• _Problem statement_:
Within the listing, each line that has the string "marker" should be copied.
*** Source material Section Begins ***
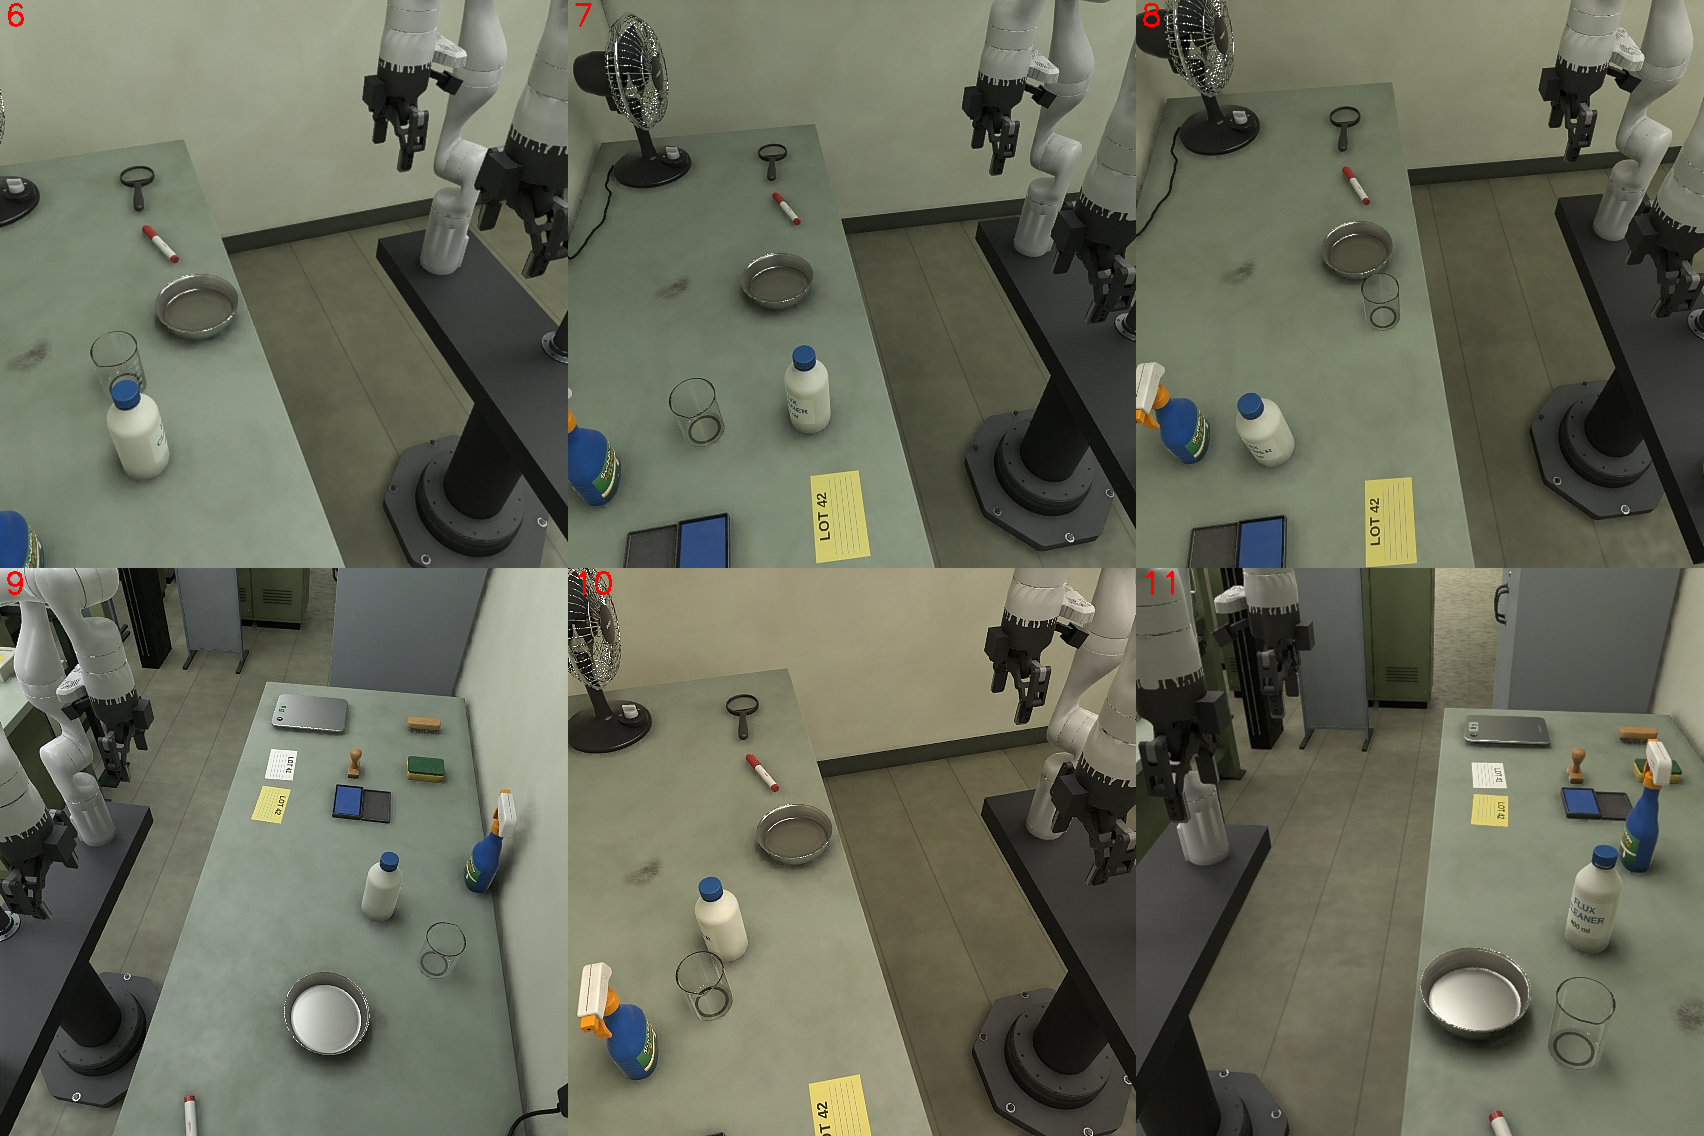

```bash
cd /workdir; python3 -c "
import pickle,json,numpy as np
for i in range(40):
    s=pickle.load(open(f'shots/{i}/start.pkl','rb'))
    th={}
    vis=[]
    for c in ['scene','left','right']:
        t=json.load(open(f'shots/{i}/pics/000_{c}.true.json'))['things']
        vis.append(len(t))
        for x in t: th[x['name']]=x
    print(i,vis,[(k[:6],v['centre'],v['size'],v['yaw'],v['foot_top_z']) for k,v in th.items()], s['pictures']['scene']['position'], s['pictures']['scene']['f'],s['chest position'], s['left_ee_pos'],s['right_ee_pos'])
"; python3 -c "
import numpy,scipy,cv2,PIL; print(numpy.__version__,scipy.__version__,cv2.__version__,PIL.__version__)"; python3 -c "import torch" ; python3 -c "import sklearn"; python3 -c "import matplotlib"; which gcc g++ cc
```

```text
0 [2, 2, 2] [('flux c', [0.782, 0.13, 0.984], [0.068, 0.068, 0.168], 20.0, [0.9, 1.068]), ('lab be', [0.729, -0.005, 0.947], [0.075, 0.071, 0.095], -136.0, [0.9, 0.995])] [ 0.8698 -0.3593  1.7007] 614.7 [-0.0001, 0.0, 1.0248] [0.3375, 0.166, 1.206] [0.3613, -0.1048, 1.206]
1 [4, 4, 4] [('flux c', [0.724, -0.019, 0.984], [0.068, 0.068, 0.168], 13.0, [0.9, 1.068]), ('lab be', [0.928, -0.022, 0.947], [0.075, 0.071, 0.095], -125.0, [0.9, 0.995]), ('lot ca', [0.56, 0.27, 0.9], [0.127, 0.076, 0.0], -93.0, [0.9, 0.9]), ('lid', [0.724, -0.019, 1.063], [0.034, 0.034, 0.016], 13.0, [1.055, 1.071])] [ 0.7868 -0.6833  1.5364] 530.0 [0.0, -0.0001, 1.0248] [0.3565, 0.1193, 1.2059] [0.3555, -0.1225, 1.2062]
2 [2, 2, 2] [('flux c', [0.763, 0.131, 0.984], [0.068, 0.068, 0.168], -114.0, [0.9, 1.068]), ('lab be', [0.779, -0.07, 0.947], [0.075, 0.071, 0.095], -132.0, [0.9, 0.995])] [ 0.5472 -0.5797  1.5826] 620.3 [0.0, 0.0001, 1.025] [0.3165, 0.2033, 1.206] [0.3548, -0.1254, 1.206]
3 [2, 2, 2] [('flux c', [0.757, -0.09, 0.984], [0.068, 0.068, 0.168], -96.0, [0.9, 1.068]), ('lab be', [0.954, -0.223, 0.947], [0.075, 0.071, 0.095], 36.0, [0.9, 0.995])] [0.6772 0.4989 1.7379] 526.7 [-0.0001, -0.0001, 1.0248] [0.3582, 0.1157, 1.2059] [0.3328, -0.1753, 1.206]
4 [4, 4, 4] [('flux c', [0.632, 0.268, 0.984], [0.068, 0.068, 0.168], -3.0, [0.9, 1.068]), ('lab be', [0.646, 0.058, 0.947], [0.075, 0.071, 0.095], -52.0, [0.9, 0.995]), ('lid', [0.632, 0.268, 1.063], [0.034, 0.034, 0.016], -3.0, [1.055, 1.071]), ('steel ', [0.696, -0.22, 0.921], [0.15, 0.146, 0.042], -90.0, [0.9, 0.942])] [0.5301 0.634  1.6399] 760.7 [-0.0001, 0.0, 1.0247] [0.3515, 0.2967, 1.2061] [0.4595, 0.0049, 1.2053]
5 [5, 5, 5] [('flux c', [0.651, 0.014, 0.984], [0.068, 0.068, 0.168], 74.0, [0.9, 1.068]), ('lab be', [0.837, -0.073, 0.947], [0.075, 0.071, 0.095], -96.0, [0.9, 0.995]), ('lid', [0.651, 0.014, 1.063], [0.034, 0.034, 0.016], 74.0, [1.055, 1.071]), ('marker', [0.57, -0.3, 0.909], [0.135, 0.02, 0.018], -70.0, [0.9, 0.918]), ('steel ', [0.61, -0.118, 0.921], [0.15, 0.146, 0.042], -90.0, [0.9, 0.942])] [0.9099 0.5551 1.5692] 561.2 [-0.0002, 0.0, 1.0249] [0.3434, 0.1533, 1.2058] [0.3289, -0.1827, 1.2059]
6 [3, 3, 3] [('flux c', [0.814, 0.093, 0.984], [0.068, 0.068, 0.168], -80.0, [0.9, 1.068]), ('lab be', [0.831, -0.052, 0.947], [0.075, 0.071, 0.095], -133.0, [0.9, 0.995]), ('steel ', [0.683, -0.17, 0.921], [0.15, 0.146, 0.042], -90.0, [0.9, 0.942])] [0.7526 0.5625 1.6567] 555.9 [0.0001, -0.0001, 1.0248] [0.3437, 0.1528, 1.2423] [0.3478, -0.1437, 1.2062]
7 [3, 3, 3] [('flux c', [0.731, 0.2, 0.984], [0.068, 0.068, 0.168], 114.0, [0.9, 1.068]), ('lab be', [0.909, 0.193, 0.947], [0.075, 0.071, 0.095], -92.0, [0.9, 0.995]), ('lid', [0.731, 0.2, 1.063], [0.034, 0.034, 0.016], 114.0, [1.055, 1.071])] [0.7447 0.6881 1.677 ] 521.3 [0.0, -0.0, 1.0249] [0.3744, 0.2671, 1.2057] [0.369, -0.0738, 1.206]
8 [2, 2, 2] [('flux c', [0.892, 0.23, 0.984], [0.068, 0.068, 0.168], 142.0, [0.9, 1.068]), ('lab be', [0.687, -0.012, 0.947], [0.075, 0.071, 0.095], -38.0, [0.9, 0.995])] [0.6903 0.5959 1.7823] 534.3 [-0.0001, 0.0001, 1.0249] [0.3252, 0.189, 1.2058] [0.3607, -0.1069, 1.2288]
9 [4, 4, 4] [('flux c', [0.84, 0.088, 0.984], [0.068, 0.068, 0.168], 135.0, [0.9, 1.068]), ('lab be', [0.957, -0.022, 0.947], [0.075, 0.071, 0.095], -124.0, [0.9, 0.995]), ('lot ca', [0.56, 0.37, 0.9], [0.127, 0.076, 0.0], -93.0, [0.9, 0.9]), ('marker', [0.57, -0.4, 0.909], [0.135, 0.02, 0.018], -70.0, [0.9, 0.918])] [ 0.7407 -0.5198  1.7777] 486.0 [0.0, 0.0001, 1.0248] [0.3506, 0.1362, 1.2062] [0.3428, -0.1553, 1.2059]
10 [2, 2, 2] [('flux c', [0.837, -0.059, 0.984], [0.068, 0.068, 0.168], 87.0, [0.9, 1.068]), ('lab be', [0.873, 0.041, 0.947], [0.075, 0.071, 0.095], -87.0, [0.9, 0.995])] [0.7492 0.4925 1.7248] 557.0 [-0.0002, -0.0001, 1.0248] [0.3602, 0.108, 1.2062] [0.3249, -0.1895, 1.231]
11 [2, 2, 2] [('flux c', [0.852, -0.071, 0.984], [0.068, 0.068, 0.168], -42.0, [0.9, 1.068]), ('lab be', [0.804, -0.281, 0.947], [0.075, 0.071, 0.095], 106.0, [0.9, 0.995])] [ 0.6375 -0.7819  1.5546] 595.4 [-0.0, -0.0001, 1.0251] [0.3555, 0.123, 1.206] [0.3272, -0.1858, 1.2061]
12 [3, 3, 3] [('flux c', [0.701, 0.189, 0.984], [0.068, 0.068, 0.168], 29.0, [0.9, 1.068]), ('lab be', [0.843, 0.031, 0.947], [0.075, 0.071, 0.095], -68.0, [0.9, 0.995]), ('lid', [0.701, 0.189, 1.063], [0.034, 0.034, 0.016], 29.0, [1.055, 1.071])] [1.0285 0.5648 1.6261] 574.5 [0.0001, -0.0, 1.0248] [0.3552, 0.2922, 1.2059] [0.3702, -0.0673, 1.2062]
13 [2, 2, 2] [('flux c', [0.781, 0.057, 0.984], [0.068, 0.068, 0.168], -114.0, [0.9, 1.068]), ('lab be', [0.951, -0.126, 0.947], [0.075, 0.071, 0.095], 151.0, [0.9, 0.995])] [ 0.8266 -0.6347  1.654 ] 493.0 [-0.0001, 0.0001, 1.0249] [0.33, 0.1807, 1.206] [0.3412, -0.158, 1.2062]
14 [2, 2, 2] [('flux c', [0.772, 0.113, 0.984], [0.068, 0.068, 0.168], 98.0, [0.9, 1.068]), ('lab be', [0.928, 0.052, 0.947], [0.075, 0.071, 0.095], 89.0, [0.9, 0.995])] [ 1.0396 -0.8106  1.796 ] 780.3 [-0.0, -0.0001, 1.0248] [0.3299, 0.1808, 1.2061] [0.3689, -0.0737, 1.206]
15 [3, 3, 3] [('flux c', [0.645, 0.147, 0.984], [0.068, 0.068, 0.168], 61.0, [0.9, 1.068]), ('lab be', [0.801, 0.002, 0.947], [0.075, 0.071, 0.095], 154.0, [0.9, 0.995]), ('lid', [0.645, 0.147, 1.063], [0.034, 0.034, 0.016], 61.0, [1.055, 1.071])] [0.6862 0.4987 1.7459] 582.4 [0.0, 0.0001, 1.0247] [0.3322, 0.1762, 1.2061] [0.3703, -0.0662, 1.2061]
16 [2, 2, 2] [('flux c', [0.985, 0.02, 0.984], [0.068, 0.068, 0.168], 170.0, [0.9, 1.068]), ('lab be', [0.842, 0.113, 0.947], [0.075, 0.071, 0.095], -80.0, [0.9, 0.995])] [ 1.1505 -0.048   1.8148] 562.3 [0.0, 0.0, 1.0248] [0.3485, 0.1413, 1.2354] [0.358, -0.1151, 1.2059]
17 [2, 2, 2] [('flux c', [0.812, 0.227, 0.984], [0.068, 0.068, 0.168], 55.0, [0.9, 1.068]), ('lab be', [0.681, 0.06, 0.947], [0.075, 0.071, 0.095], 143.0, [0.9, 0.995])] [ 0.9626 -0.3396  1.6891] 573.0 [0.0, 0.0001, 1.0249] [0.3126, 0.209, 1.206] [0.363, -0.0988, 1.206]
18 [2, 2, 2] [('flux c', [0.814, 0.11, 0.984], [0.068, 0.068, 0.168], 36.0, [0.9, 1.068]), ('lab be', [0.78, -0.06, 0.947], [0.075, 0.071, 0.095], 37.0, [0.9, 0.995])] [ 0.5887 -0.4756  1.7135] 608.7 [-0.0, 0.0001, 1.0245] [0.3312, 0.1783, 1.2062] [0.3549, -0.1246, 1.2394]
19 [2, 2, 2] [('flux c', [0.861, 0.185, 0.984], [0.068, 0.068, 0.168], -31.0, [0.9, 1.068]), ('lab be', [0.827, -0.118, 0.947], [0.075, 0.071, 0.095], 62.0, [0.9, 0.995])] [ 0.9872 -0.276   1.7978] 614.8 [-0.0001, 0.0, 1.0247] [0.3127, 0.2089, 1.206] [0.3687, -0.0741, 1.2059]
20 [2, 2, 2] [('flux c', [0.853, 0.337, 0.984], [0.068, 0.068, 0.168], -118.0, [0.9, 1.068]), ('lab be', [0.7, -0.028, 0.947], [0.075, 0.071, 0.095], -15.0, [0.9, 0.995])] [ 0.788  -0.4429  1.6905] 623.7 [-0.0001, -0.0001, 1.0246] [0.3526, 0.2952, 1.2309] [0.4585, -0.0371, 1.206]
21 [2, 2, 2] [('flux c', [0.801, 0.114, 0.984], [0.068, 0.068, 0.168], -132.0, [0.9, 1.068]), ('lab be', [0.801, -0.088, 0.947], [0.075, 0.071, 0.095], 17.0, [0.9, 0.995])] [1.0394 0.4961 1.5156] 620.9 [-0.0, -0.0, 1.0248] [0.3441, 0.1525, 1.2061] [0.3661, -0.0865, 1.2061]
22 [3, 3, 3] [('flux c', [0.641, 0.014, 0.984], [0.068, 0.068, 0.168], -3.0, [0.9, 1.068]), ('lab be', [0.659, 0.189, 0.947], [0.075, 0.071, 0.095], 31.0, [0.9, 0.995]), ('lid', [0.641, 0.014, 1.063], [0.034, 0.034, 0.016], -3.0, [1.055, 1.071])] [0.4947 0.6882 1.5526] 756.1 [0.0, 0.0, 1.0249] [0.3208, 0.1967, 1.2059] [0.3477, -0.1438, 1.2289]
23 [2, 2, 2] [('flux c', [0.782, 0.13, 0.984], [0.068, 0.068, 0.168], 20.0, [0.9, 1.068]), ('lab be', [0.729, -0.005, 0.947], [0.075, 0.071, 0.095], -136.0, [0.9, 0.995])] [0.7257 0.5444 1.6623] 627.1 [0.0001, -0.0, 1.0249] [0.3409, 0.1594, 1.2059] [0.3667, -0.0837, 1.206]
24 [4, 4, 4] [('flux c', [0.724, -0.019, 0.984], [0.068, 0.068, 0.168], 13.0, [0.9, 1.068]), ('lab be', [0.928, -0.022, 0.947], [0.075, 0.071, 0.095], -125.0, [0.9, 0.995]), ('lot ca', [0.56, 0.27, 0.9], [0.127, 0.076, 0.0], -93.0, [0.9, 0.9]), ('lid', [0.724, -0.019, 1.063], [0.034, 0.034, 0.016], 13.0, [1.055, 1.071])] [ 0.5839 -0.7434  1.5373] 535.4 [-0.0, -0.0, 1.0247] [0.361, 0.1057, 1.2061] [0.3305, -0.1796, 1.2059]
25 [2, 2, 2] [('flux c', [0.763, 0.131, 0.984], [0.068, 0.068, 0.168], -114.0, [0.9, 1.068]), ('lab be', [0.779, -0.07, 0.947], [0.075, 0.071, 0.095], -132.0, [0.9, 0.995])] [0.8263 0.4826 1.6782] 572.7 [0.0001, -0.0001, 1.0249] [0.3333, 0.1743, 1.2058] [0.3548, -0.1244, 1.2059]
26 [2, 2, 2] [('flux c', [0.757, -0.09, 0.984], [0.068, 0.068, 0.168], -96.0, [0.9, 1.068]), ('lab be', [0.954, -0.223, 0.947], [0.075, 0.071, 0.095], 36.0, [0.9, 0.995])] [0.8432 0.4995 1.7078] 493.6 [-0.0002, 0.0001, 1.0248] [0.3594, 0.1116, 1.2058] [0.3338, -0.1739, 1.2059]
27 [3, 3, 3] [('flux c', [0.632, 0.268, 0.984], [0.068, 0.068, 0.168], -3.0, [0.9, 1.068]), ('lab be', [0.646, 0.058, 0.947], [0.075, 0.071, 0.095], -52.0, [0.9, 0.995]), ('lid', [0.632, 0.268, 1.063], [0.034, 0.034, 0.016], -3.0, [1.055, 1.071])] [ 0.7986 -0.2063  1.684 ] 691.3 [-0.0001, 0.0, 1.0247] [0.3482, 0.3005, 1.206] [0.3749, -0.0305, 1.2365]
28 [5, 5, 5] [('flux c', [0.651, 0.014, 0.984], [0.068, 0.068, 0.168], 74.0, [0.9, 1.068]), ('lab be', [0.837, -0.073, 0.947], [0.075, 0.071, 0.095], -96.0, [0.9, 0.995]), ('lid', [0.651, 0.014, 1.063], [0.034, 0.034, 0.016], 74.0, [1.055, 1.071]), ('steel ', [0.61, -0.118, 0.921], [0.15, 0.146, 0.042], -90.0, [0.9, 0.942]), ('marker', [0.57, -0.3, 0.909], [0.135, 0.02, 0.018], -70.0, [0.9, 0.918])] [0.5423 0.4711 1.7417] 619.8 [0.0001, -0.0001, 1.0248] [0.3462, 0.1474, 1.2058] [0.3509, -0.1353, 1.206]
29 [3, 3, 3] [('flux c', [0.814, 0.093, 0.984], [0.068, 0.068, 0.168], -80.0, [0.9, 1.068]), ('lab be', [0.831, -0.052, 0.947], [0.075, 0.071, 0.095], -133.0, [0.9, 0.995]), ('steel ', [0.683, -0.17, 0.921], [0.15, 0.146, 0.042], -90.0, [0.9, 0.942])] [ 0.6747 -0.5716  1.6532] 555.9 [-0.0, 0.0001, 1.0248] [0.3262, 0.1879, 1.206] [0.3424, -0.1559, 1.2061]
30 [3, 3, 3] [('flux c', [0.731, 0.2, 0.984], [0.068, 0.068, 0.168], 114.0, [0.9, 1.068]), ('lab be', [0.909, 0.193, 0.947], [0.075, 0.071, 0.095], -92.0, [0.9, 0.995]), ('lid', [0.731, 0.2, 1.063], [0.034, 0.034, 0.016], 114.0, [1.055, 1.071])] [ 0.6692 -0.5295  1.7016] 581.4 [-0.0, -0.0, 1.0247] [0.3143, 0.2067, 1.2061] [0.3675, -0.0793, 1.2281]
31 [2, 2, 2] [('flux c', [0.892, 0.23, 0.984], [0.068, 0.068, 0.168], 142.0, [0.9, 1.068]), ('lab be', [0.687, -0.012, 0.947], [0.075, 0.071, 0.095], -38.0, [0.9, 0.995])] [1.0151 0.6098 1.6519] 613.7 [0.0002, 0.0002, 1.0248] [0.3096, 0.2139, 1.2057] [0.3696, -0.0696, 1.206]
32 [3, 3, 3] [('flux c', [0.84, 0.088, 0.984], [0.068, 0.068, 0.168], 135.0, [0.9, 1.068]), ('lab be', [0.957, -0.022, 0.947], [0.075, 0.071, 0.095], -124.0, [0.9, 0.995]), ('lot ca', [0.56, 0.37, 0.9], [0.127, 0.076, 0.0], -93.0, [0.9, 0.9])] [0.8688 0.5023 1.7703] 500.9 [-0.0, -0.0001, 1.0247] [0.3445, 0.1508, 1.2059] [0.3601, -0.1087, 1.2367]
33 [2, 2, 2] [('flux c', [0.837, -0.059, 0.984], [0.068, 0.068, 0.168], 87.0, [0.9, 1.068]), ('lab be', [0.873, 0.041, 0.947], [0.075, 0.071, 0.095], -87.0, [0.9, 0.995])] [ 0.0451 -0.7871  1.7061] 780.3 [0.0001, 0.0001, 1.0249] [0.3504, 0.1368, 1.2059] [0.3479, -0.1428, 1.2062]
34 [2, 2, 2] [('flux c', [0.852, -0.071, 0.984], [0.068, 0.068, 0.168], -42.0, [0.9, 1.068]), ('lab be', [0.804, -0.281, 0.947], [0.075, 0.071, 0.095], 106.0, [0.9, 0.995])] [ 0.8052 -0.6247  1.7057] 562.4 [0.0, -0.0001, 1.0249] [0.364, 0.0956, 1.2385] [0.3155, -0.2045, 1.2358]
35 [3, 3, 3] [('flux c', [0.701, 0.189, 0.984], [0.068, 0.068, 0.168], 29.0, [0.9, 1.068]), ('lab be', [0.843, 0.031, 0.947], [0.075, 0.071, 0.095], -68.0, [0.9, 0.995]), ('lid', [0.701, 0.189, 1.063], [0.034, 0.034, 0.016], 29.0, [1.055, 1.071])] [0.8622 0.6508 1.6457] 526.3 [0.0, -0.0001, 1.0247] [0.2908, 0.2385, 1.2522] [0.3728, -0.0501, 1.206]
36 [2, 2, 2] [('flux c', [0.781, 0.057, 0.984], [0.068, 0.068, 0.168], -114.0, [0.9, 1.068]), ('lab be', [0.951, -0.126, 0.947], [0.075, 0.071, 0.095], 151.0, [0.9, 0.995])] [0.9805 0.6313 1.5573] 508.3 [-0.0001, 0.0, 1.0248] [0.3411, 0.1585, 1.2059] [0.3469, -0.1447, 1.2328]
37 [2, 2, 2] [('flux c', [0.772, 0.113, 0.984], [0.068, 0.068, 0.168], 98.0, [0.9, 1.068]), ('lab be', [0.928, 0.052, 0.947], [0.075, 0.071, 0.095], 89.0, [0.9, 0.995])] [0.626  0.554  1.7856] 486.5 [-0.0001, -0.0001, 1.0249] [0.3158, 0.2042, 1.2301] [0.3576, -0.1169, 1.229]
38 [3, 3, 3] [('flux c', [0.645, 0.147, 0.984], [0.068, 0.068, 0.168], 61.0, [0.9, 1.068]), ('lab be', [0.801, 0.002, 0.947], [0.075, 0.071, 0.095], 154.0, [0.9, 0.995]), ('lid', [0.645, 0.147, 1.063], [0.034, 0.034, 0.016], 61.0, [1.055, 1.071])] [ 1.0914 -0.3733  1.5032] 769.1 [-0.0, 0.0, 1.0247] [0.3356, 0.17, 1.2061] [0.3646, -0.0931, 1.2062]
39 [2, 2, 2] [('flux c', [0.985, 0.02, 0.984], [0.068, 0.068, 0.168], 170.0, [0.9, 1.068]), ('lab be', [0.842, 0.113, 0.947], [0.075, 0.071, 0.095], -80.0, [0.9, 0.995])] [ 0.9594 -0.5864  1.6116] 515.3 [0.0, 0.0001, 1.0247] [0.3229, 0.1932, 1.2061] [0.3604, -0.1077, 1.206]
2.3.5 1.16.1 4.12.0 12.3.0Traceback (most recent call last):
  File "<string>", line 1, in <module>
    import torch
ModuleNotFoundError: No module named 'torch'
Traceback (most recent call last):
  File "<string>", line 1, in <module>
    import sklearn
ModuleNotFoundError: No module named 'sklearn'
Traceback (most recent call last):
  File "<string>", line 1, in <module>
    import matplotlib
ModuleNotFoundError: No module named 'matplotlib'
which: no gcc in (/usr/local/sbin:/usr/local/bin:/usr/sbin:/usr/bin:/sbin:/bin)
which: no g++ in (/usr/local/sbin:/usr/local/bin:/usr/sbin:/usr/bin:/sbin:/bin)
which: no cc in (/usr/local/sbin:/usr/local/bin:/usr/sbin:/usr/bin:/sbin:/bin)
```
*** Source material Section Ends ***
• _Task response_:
5 [5, 5, 5] [('flux c', [0.651, 0.014, 0.984], [0.068, 0.068, 0.168], 74.0, [0.9, 1.068]), ('lab be', [0.837, -0.073, 0.947], [0.075, 0.071, 0.095], -96.0, [0.9, 0.995]), ('lid', [0.651, 0.014, 1.063], [0.034, 0.034, 0.016], 74.0, [1.055, 1.071]), ('marker', [0.57, -0.3, 0.909], [0.135, 0.02, 0.018], -70.0, [0.9, 0.918]), ('steel ', [0.61, -0.118, 0.921], [0.15, 0.146, 0.042], -90.0, [0.9, 0.942])] [0.9099 0.5551 1.5692] 561.2 [-0.0002, 0.0, 1.0249] [0.3434, 0.1533, 1.2058] [0.3289, -0.1827, 1.2059]
9 [4, 4, 4] [('flux c', [0.84, 0.088, 0.984], [0.068, 0.068, 0.168], 135.0, [0.9, 1.068]), ('lab be', [0.957, -0.022, 0.947], [0.075, 0.071, 0.095], -124.0, [0.9, 0.995]), ('lot ca', [0.56, 0.37, 0.9], [0.127, 0.076, 0.0], -93.0, [0.9, 0.9]), ('marker', [0.57, -0.4, 0.909], [0.135, 0.02, 0.018], -70.0, [0.9, 0.918])] [ 0.7407 -0.5198  1.7777] 486.0 [0.0, 0.0001, 1.0248] [0.3506, 0.1362, 1.2062] [0.3428, -0.1553, 1.2059]
28 [5, 5, 5] [('flux c', [0.651, 0.014, 0.984], [0.068, 0.068, 0.168], 74.0, [0.9, 1.068]), ('lab be', [0.837, -0.073, 0.947], [0.075, 0.071, 0.095], -96.0, [0.9, 0.995]), ('lid', [0.651, 0.014, 1.063], [0.034, 0.034, 0.016], 74.0, [1.055, 1.071]), ('steel ', [0.61, -0.118, 0.921], [0.15, 0.146, 0.042], -90.0, [0.9, 0.942]), ('marker', [0.57, -0.3, 0.909], [0.135, 0.02, 0.018], -70.0, [0.9, 0.918])] [0.5423 0.4711 1.7417] 619.8 [0.0001, -0.0001, 1.0248] [0.3462, 0.1474, 1.2058] [0.3509, -0.1353, 1.206]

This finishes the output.